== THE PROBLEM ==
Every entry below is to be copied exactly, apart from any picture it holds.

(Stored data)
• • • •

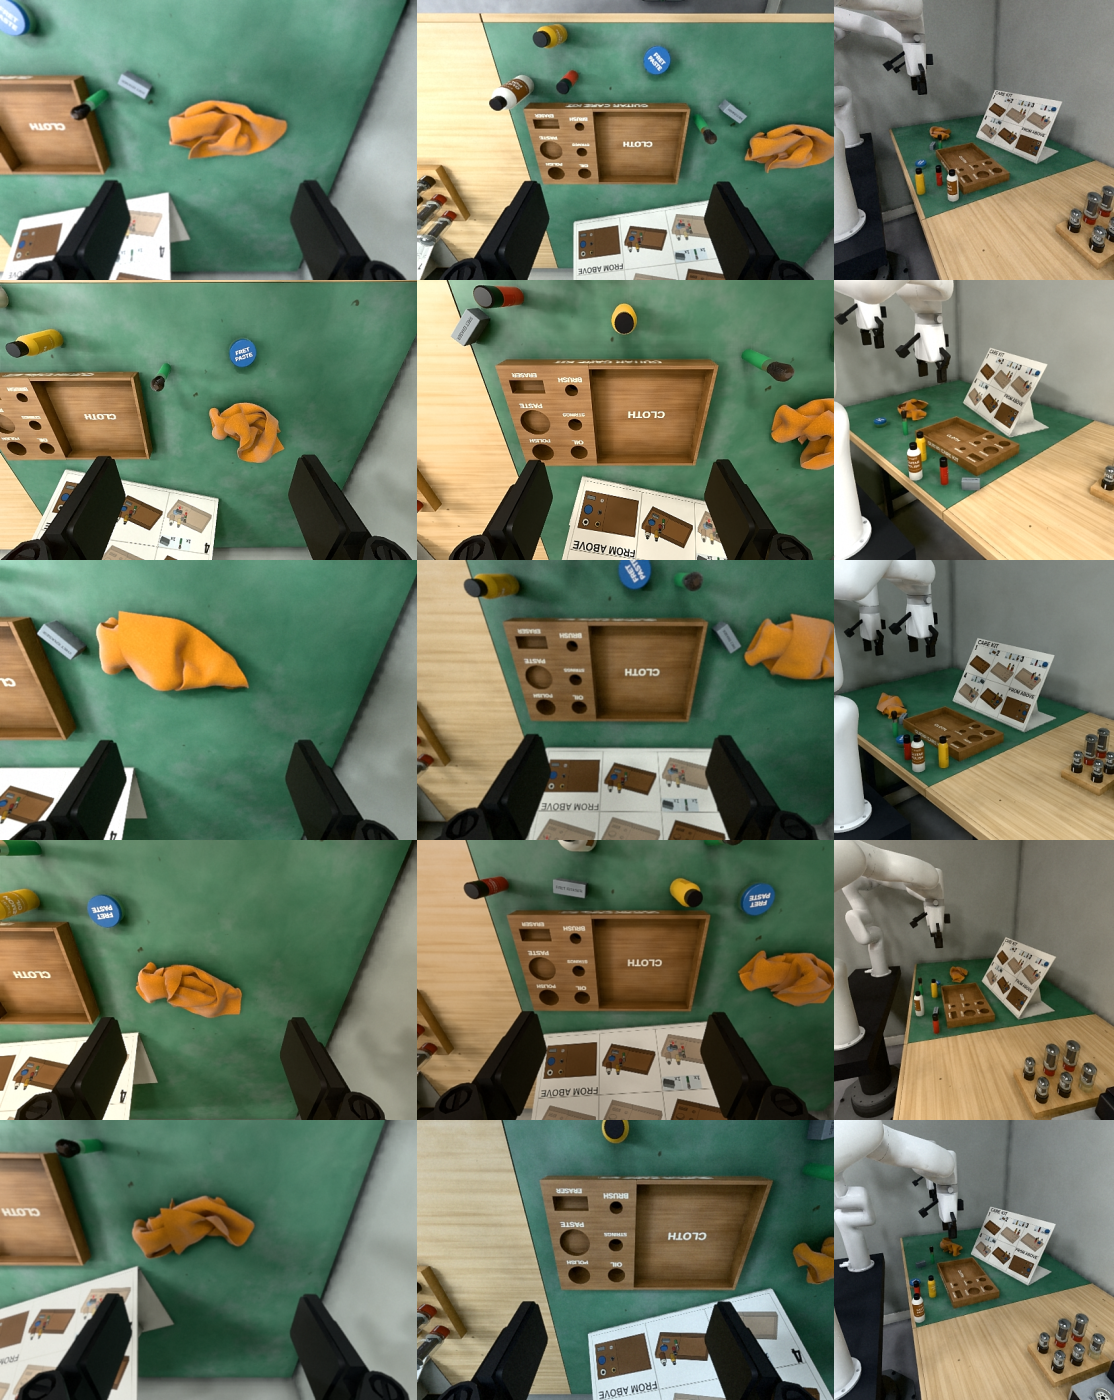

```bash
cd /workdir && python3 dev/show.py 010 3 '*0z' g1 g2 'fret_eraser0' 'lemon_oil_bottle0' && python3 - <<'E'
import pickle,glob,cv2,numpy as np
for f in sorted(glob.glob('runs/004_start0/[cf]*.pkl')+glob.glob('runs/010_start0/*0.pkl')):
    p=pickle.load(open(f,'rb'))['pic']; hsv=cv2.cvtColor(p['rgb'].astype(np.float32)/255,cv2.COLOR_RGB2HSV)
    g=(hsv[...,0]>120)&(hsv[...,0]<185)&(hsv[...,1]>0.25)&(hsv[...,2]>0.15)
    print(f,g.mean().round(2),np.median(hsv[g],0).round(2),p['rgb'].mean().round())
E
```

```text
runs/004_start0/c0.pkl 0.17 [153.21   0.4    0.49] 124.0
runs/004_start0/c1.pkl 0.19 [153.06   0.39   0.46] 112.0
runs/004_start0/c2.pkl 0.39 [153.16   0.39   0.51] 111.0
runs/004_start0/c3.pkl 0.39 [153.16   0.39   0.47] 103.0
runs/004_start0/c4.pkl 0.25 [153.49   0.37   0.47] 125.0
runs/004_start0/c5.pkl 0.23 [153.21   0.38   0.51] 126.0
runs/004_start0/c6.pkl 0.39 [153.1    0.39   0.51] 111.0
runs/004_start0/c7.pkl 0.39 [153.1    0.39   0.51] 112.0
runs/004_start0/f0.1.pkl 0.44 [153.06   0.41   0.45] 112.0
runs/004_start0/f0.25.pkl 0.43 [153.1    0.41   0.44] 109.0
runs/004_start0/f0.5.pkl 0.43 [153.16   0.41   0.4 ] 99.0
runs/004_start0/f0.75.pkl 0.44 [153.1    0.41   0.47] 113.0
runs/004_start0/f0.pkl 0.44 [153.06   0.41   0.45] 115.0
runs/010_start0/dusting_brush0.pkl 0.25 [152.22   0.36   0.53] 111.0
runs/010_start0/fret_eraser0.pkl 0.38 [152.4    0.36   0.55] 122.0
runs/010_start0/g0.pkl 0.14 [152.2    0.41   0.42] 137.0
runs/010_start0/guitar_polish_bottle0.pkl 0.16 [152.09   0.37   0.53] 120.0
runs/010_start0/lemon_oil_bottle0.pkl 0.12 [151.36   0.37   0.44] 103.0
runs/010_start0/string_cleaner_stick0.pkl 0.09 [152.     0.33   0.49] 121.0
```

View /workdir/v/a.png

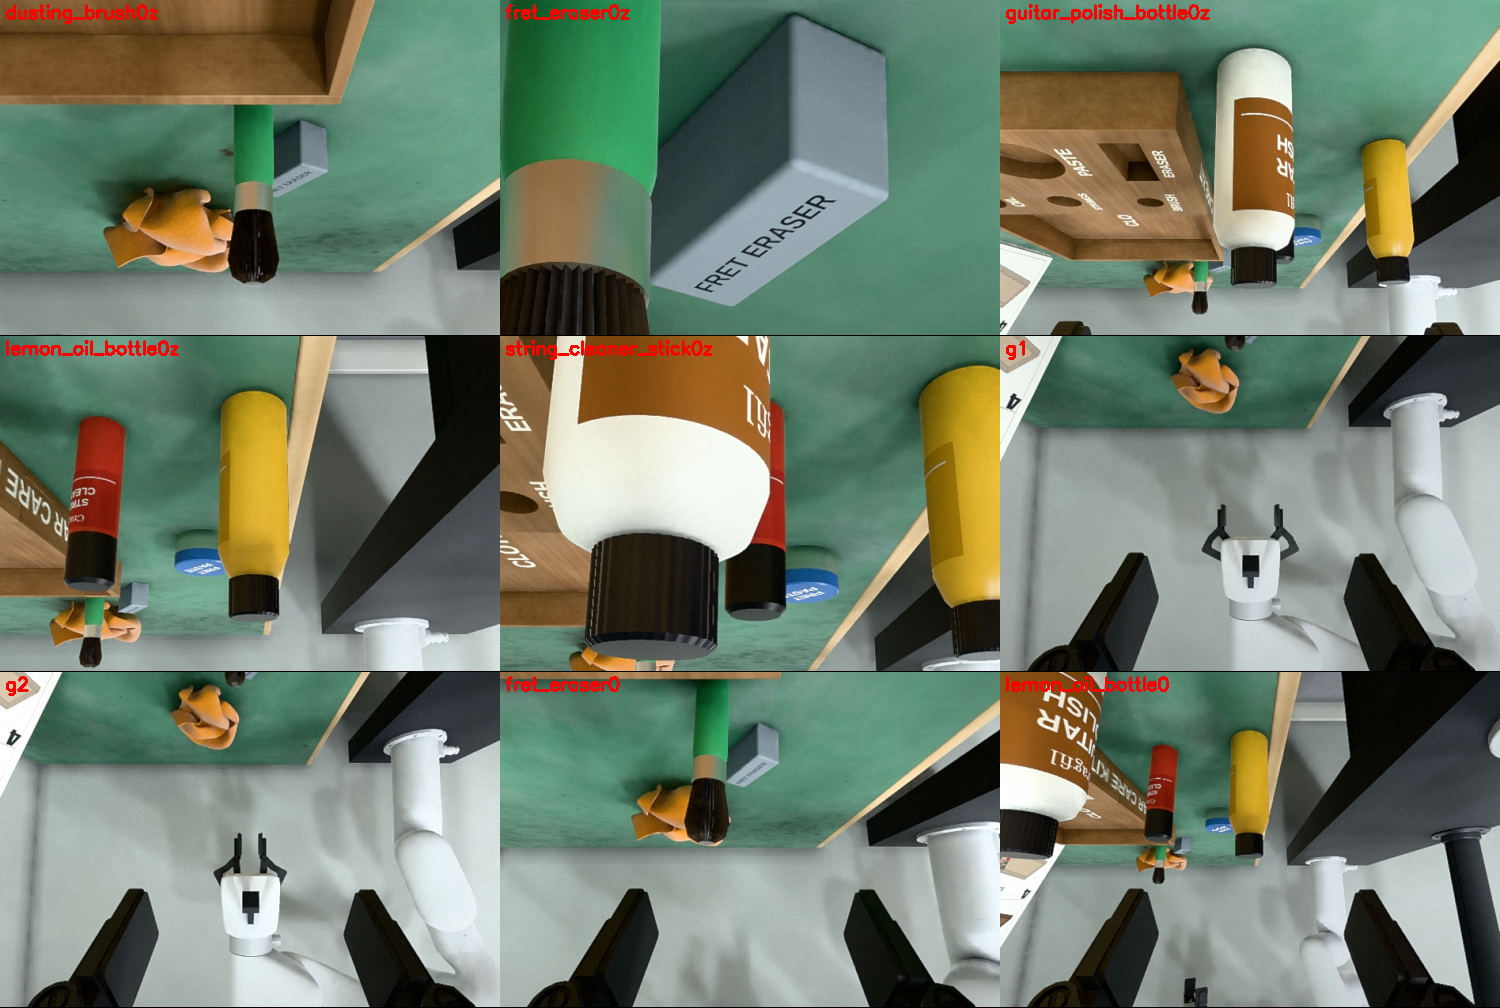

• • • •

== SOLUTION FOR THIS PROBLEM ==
```bash
cd /workdir && python3 dev/show.py 010 3 '*0z' g1 g2 'fret_eraser0' 'lemon_oil_bottle0' && python3 - <<'E'
import pickle,glob,cv2,numpy as np
for f in sorted(glob.glob('runs/004_start0/[cf]*.pkl')+glob.glob('runs/010_start0/*0.pkl')):
    p=pickle.load(open(f,'rb'))['pic']; hsv=cv2.cvtColor(p['rgb'].astype(np.float32)/255,cv2.COLOR_RGB2HSV)
    g=(hsv[...,0]>120)&(hsv[...,0]<185)&(hsv[...,1]>0.25)&(hsv[...,2]>0.15)
    print(f,g.mean().round(2),np.median(hsv[g],0).round(2),p['rgb'].mean().round())
E
```

```text
runs/004_start0/c0.pkl 0.17 [153.21   0.4    0.49] 124.0
runs/004_start0/c1.pkl 0.19 [153.06   0.39   0.46] 112.0
runs/004_start0/c2.pkl 0.39 [153.16   0.39   0.51] 111.0
runs/004_start0/c3.pkl 0.39 [153.16   0.39   0.47] 103.0
runs/004_start0/c4.pkl 0.25 [153.49   0.37   0.47] 125.0
runs/004_start0/c5.pkl 0.23 [153.21   0.38   0.51] 126.0
runs/004_start0/c6.pkl 0.39 [153.1    0.39   0.51] 111.0
runs/004_start0/c7.pkl 0.39 [153.1    0.39   0.51] 112.0
runs/004_start0/f0.1.pkl 0.44 [153.06   0.41   0.45] 112.0
runs/004_start0/f0.25.pkl 0.43 [153.1    0.41   0.44] 109.0
runs/004_start0/f0.5.pkl 0.43 [153.16   0.41   0.4 ] 99.0
runs/004_start0/f0.75.pkl 0.44 [153.1    0.41   0.47] 113.0
runs/004_start0/f0.pkl 0.44 [153.06   0.41   0.45] 115.0
runs/010_start0/dusting_brush0.pkl 0.25 [152.22   0.36   0.53] 111.0
runs/010_start0/fret_eraser0.pkl 0.38 [152.4    0.36   0.55] 122.0
runs/010_start0/g0.pkl 0.14 [152.2    0.41   0.42] 137.0
runs/010_start0/guitar_polish_bottle0.pkl 0.16 [152.09   0.37   0.53] 120.0
runs/010_start0/lemon_oil_bottle0.pkl 0.12 [151.36   0.37   0.44] 103.0
runs/010_start0/string_cleaner_stick0.pkl 0.09 [152.     0.33   0.49] 121.0
```

View /workdir/v/a.png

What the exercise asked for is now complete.